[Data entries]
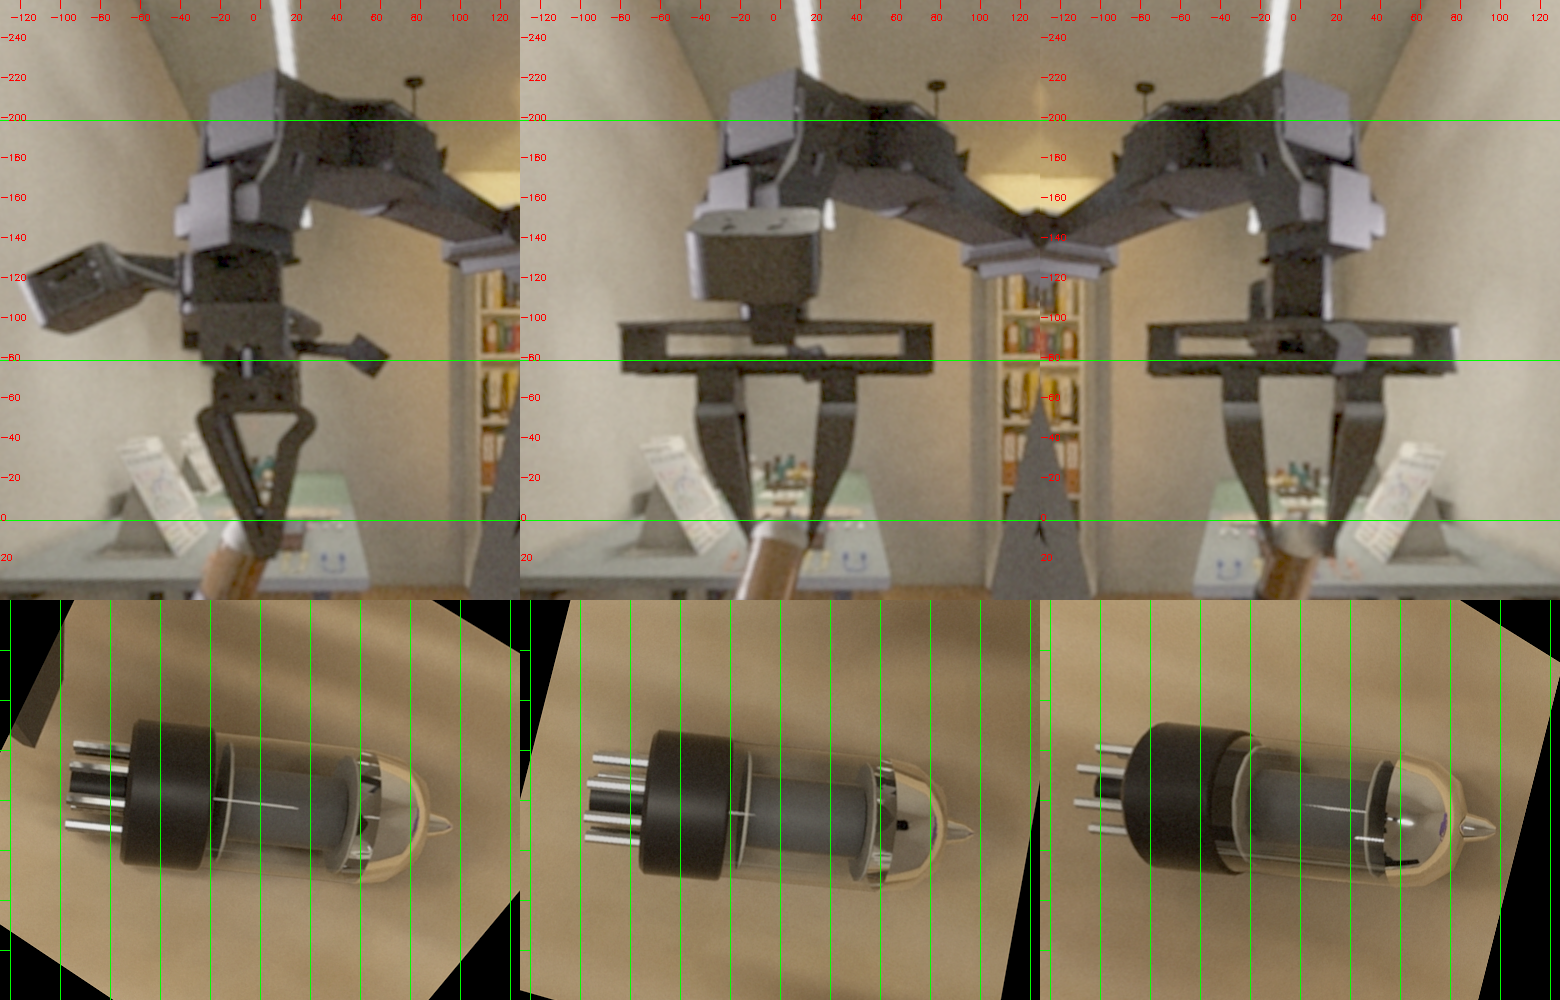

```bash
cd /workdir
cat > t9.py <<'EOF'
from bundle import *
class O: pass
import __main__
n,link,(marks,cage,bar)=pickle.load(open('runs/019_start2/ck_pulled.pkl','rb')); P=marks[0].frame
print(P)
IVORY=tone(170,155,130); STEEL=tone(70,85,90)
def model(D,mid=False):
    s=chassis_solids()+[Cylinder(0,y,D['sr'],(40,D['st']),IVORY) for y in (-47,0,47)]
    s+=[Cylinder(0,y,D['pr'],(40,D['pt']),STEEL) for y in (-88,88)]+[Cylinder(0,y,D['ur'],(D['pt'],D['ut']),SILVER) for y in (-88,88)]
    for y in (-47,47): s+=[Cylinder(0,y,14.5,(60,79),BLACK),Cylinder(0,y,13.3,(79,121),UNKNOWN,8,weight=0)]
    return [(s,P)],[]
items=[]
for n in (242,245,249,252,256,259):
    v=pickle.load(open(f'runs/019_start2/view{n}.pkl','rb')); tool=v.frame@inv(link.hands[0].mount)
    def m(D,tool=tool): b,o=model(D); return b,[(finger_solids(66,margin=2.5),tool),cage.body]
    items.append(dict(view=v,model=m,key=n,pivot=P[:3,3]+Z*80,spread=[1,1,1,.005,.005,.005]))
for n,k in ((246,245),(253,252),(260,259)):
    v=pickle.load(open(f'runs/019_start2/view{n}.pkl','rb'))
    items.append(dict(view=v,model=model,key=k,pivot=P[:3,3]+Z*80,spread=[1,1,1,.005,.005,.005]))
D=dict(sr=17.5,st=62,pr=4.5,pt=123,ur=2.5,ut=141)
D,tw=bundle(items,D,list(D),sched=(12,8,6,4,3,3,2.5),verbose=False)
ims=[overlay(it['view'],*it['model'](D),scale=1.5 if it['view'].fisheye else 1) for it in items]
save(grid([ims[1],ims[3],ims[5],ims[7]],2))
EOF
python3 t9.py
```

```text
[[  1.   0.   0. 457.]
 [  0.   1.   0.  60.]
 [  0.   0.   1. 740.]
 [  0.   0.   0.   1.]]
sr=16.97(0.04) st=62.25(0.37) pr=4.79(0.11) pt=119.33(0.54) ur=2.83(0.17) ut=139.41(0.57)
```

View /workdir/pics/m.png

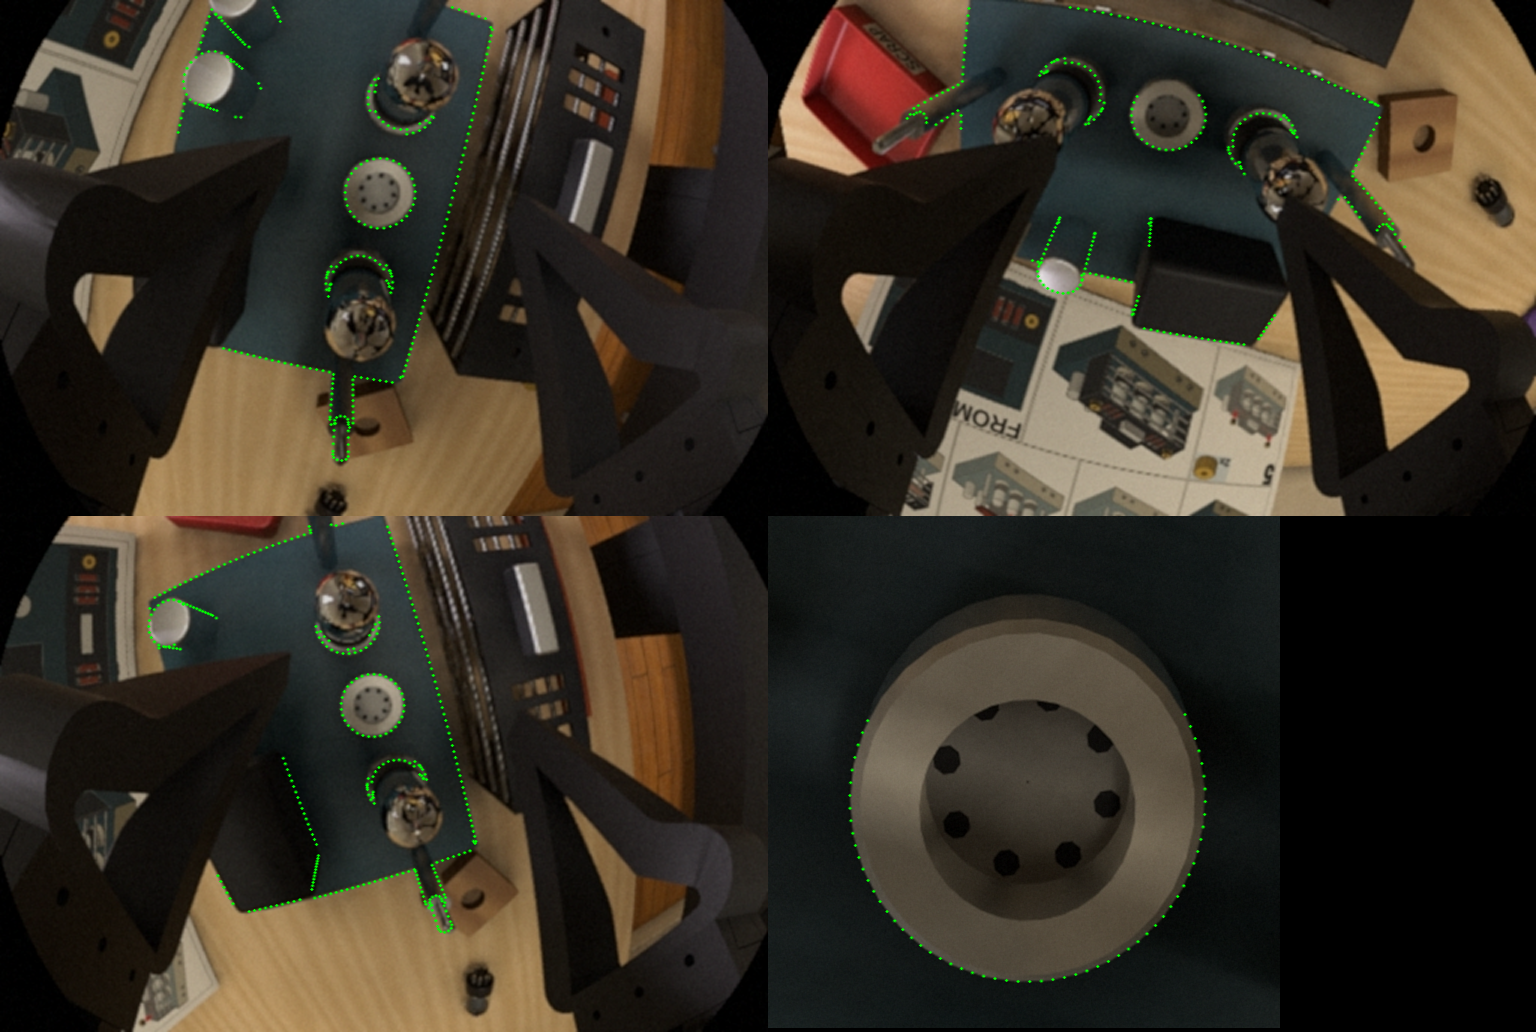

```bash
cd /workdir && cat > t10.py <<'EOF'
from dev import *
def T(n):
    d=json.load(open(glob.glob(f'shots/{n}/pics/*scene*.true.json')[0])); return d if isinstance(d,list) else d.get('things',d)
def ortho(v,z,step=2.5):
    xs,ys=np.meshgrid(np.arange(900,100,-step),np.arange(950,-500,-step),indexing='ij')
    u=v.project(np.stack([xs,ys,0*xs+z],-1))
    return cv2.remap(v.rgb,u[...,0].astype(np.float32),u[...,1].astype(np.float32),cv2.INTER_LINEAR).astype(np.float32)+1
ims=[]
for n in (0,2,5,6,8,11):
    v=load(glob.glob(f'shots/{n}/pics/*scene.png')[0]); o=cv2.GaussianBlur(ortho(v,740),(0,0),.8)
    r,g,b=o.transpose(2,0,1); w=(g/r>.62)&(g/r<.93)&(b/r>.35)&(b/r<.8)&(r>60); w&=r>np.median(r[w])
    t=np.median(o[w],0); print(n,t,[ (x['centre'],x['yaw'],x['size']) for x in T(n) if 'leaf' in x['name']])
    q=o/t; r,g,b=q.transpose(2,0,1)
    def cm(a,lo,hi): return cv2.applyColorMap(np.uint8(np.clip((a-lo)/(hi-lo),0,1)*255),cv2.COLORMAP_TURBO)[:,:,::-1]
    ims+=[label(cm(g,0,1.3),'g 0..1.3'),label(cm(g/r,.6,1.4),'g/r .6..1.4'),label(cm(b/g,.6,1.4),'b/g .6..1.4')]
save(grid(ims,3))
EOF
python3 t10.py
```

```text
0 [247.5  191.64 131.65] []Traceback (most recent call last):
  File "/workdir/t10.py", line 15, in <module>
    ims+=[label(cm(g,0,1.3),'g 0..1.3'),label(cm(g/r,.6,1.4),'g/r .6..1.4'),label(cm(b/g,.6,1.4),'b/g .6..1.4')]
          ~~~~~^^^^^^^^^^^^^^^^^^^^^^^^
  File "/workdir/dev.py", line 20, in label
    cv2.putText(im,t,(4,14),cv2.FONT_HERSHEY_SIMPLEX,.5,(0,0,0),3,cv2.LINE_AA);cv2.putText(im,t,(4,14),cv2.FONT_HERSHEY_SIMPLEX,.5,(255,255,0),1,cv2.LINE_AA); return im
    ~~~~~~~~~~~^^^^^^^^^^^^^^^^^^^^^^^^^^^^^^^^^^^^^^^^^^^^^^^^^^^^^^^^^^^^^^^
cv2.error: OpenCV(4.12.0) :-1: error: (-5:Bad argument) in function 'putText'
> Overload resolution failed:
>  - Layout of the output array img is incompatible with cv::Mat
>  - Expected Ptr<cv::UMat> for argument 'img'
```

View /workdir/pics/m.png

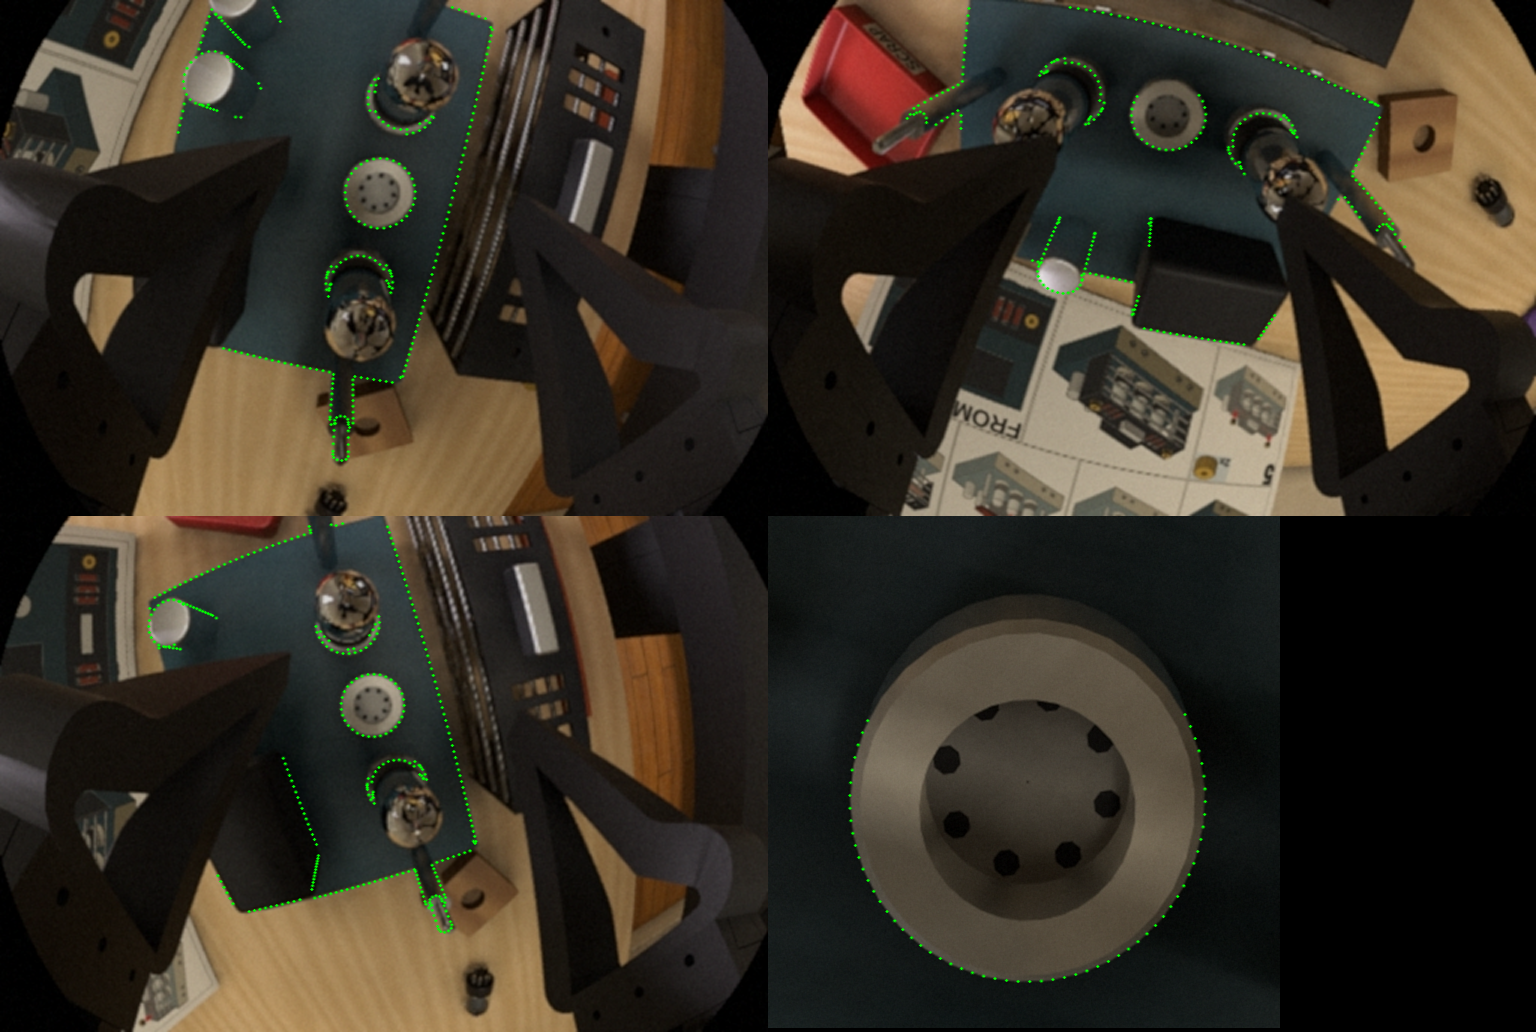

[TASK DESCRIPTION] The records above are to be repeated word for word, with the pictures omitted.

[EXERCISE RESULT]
```bash
cd /workdir
cat > t9.py <<'EOF'
from bundle import *
class O: pass
import __main__
n,link,(marks,cage,bar)=pickle.load(open('runs/019_start2/ck_pulled.pkl','rb')); P=marks[0].frame
print(P)
IVORY=tone(170,155,130); STEEL=tone(70,85,90)
def model(D,mid=False):
    s=chassis_solids()+[Cylinder(0,y,D['sr'],(40,D['st']),IVORY) for y in (-47,0,47)]
    s+=[Cylinder(0,y,D['pr'],(40,D['pt']),STEEL) for y in (-88,88)]+[Cylinder(0,y,D['ur'],(D['pt'],D['ut']),SILVER) for y in (-88,88)]
    for y in (-47,47): s+=[Cylinder(0,y,14.5,(60,79),BLACK),Cylinder(0,y,13.3,(79,121),UNKNOWN,8,weight=0)]
    return [(s,P)],[]
items=[]
for n in (242,245,249,252,256,259):
    v=pickle.load(open(f'runs/019_start2/view{n}.pkl','rb')); tool=v.frame@inv(link.hands[0].mount)
    def m(D,tool=tool): b,o=model(D); return b,[(finger_solids(66,margin=2.5),tool),cage.body]
    items.append(dict(view=v,model=m,key=n,pivot=P[:3,3]+Z*80,spread=[1,1,1,.005,.005,.005]))
for n,k in ((246,245),(253,252),(260,259)):
    v=pickle.load(open(f'runs/019_start2/view{n}.pkl','rb'))
    items.append(dict(view=v,model=model,key=k,pivot=P[:3,3]+Z*80,spread=[1,1,1,.005,.005,.005]))
D=dict(sr=17.5,st=62,pr=4.5,pt=123,ur=2.5,ut=141)
D,tw=bundle(items,D,list(D),sched=(12,8,6,4,3,3,2.5),verbose=False)
ims=[overlay(it['view'],*it['model'](D),scale=1.5 if it['view'].fisheye else 1) for it in items]
save(grid([ims[1],ims[3],ims[5],ims[7]],2))
EOF
python3 t9.py
```

```text
[[  1.   0.   0. 457.]
 [  0.   1.   0.  60.]
 [  0.   0.   1. 740.]
 [  0.   0.   0.   1.]]
sr=16.97(0.04) st=62.25(0.37) pr=4.79(0.11) pt=119.33(0.54) ur=2.83(0.17) ut=139.41(0.57)
```

View /workdir/pics/m.png


```bash
cd /workdir && cat > t10.py <<'EOF'
from dev import *
def T(n):
    d=json.load(open(glob.glob(f'shots/{n}/pics/*scene*.true.json')[0])); return d if isinstance(d,list) else d.get('things',d)
def ortho(v,z,step=2.5):
    xs,ys=np.meshgrid(np.arange(900,100,-step),np.arange(950,-500,-step),indexing='ij')
    u=v.project(np.stack([xs,ys,0*xs+z],-1))
    return cv2.remap(v.rgb,u[...,0].astype(np.float32),u[...,1].astype(np.float32),cv2.INTER_LINEAR).astype(np.float32)+1
ims=[]
for n in (0,2,5,6,8,11):
    v=load(glob.glob(f'shots/{n}/pics/*scene.png')[0]); o=cv2.GaussianBlur(ortho(v,740),(0,0),.8)
    r,g,b=o.transpose(2,0,1); w=(g/r>.62)&(g/r<.93)&(b/r>.35)&(b/r<.8)&(r>60); w&=r>np.median(r[w])
    t=np.median(o[w],0); print(n,t,[ (x['centre'],x['yaw'],x['size']) for x in T(n) if 'leaf' in x['name']])
    q=o/t; r,g,b=q.transpose(2,0,1)
    def cm(a,lo,hi): return cv2.applyColorMap(np.uint8(np.clip((a-lo)/(hi-lo),0,1)*255),cv2.COLORMAP_TURBO)[:,:,::-1]
    ims+=[label(cm(g,0,1.3),'g 0..1.3'),label(cm(g/r,.6,1.4),'g/r .6..1.4'),label(cm(b/g,.6,1.4),'b/g .6..1.4')]
save(grid(ims,3))
EOF
python3 t10.py
```

```text
0 [247.5  191.64 131.65] []Traceback (most recent call last):
  File "/workdir/t10.py", line 15, in <module>
    ims+=[label(cm(g,0,1.3),'g 0..1.3'),label(cm(g/r,.6,1.4),'g/r .6..1.4'),label(cm(b/g,.6,1.4),'b/g .6..1.4')]
          ~~~~~^^^^^^^^^^^^^^^^^^^^^^^^
  File "/workdir/dev.py", line 20, in label
    cv2.putText(im,t,(4,14),cv2.FONT_HERSHEY_SIMPLEX,.5,(0,0,0),3,cv2.LINE_AA);cv2.putText(im,t,(4,14),cv2.FONT_HERSHEY_SIMPLEX,.5,(255,255,0),1,cv2.LINE_AA); return im
    ~~~~~~~~~~~^^^^^^^^^^^^^^^^^^^^^^^^^^^^^^^^^^^^^^^^^^^^^^^^^^^^^^^^^^^^^^^
cv2.error: OpenCV(4.12.0) :-1: error: (-5:Bad argument) in function 'putText'
> Overload resolution failed:
>  - Layout of the output array img is incompatible with cv::Mat
>  - Expected Ptr<cv::UMat> for argument 'img'
```

View /workdir/pics/m.png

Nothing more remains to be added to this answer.